Software "architecture" is just software design removed from software development, often performed by other people than those who develop the software, and pretty much a terrible idea. Agree? Disagree? Why?
@bitbear Yes, someone within the team needs to have the overview - the more the better. I agree with this. Sounds like you agree with me: architecture is a development consideration - a role, not a position.
@christian I agree it’s more of a role than a position.
“Software Architect” can also work as a position as long as they are aware of the correlation between distance from code and unrealistic architectures, and continually combat architectural issues rooted in what over time develops into code illiteracy.
Combatting these issues doesn’t necessarily mean the architect needs to write code themselves, but it’s the best solution, imho.
Other strategies are to listen to the team, take advice from developers with architectural traits, remain humble to other developer’s opinions and experiences, and incorporate that feedback into the architecture iteratively.
@christian it's possible to be a valuable architect without being proficient in all the languages involved. for example, an architect can be comfortable with Terraform and OpenAPI exclusively, and still design good systems that meet developer and business requirements, so long as they accept input from stakeholders.
The ivory tower archetype comes from those who produce output without accepting input, and it's far from exclusive to architects. I've seen managers, product owners and others all fall into that trap.
@craignicol I strongly disagree that someone who only knows Terraform and OpenAPI can make meaningful decisions about software architecture.
@christian I would say it depends what they are designing. OpenAPI can describe domain models as well as any other language, and can describe security, relationships. And Terraform is the world of scalability and resilience, which many developers need assistance in. Between them, an architect can describe the data structure, the data and user flows, and discuss the functional and non-functional requirements.
I wouldn't expect them to estimate the work, or write all the acceptance criteria, but they should be able to speak a common language that would guide the front-end, the database, the integration, and the analyst developers, and aid them to map their work to the requests from all the stakeholders.
@christian I disagree.
Some software architects may operate like this, but their architectures are as removed from reality as building architectures drawn by architects who have no hands-on experience with materials like steel, rock, glass and concrete. Both kinds of ivory tower architects will produce architectures that are impossible to build in real life.

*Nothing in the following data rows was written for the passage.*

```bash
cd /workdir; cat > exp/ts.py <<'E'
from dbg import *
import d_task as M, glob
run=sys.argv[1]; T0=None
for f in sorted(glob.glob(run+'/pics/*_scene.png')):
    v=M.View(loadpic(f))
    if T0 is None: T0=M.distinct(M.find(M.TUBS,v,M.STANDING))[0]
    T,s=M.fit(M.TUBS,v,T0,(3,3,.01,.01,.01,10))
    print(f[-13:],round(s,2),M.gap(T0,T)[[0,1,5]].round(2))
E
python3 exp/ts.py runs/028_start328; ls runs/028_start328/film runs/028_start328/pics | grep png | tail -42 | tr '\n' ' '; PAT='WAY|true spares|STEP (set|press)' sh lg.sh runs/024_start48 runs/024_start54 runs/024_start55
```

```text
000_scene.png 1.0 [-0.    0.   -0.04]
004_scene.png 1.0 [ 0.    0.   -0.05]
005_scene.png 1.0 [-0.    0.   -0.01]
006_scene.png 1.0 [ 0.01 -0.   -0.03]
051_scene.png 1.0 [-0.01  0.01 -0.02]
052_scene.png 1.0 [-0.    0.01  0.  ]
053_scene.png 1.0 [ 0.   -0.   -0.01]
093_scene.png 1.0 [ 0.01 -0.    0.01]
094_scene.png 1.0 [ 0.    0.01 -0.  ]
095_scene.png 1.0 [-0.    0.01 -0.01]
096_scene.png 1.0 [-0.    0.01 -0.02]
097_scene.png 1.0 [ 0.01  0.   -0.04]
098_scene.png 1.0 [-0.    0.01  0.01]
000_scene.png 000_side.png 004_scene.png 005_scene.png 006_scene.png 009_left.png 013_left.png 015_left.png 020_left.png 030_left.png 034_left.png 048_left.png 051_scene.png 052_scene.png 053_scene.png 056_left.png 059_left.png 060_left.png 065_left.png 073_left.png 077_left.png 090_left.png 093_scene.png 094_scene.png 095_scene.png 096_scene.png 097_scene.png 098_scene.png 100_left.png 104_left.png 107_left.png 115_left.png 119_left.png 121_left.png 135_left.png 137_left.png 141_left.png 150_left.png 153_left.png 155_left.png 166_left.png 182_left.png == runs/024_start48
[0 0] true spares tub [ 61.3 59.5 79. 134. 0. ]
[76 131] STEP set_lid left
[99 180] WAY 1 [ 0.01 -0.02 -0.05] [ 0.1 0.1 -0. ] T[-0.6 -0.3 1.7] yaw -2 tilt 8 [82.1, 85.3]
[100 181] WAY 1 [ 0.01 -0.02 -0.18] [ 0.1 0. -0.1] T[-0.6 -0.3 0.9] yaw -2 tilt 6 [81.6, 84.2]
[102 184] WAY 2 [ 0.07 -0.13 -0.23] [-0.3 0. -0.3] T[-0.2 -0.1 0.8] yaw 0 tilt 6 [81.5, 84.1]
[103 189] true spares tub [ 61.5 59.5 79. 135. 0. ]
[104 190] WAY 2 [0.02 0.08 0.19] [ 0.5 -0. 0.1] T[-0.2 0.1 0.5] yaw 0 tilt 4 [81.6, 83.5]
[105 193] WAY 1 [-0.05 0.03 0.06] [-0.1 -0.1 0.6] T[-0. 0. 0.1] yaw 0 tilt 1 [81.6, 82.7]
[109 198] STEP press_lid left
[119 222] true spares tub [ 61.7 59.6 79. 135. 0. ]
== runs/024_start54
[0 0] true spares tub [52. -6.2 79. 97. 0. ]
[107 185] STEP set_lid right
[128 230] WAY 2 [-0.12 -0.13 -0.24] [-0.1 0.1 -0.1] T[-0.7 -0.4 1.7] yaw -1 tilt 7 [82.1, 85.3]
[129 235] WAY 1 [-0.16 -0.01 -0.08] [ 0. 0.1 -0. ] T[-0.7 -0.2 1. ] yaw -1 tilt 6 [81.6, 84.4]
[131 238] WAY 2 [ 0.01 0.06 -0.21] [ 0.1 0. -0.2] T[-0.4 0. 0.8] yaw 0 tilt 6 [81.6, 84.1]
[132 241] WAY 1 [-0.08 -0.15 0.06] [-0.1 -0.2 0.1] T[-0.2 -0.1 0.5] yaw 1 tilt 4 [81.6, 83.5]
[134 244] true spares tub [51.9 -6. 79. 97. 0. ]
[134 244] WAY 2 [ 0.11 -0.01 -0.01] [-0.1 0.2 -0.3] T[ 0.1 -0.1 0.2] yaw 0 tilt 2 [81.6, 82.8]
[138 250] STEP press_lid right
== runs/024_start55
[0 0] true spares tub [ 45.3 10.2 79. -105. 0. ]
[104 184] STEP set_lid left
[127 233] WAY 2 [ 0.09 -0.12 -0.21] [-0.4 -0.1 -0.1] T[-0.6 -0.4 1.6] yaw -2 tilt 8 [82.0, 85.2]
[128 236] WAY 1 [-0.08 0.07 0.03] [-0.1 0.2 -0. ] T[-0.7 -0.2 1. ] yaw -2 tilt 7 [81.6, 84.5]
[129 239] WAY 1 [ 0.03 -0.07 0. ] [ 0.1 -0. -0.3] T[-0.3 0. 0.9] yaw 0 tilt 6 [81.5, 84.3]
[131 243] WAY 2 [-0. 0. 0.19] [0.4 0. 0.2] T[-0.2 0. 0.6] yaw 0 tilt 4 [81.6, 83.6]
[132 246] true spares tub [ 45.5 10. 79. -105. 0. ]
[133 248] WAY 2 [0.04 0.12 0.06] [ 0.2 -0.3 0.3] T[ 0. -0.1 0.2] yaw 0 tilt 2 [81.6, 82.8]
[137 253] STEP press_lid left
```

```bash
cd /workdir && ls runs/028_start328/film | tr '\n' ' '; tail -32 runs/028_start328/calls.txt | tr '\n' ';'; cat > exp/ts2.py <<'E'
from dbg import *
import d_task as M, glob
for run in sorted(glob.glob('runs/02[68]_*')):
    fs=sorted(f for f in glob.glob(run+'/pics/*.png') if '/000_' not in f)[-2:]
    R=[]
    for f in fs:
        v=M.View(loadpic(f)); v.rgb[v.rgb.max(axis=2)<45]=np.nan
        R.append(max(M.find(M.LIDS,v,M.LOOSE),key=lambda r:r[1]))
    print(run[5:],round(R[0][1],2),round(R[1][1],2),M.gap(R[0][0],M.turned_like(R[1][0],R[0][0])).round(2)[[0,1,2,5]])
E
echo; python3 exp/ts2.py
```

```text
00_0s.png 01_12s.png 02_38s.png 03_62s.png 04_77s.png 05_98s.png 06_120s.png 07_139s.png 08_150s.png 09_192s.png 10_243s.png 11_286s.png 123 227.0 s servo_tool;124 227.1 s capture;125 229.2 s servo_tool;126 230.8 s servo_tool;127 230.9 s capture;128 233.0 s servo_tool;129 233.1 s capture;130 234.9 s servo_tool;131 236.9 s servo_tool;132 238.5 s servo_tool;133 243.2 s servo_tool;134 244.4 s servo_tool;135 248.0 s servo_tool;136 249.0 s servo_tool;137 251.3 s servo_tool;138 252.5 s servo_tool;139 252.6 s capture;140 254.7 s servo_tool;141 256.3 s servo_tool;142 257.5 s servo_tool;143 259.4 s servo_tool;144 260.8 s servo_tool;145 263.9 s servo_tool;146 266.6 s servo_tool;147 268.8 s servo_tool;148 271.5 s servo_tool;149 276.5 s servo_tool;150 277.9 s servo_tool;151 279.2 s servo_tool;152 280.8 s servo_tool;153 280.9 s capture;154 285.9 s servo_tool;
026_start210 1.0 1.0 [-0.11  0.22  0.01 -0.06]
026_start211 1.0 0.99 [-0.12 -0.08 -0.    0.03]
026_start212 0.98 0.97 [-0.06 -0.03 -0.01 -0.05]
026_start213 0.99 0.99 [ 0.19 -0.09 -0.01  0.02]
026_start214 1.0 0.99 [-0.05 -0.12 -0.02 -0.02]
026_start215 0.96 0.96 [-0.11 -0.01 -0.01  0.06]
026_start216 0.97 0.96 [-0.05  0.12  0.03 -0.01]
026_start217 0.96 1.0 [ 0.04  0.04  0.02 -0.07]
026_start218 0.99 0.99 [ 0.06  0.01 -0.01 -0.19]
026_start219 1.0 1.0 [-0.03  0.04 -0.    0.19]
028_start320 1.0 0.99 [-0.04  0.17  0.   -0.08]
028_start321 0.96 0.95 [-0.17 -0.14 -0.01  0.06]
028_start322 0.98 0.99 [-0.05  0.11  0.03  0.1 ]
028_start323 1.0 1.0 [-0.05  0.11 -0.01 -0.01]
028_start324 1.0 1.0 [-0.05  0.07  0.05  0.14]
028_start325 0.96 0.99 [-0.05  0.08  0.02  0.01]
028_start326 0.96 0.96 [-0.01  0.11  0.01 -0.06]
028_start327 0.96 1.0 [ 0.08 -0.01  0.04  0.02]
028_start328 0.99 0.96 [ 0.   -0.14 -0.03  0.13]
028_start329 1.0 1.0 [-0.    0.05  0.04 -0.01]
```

Most software architects I know does not necessarily consider themselves to be software architects.
But assembling large heterogeneous systems consisting of various materials, applying different patterns of communication to different parts of the system and ensuring that both individual parts and the whole make sense, is most definitely software architecture and is an essential skill and interest to have in order to produce usable and maintainable systems.
Not all developers have or needs to have this skill, though. But someone within a team do, or else they’ll produce unmaintainable big balls of mud.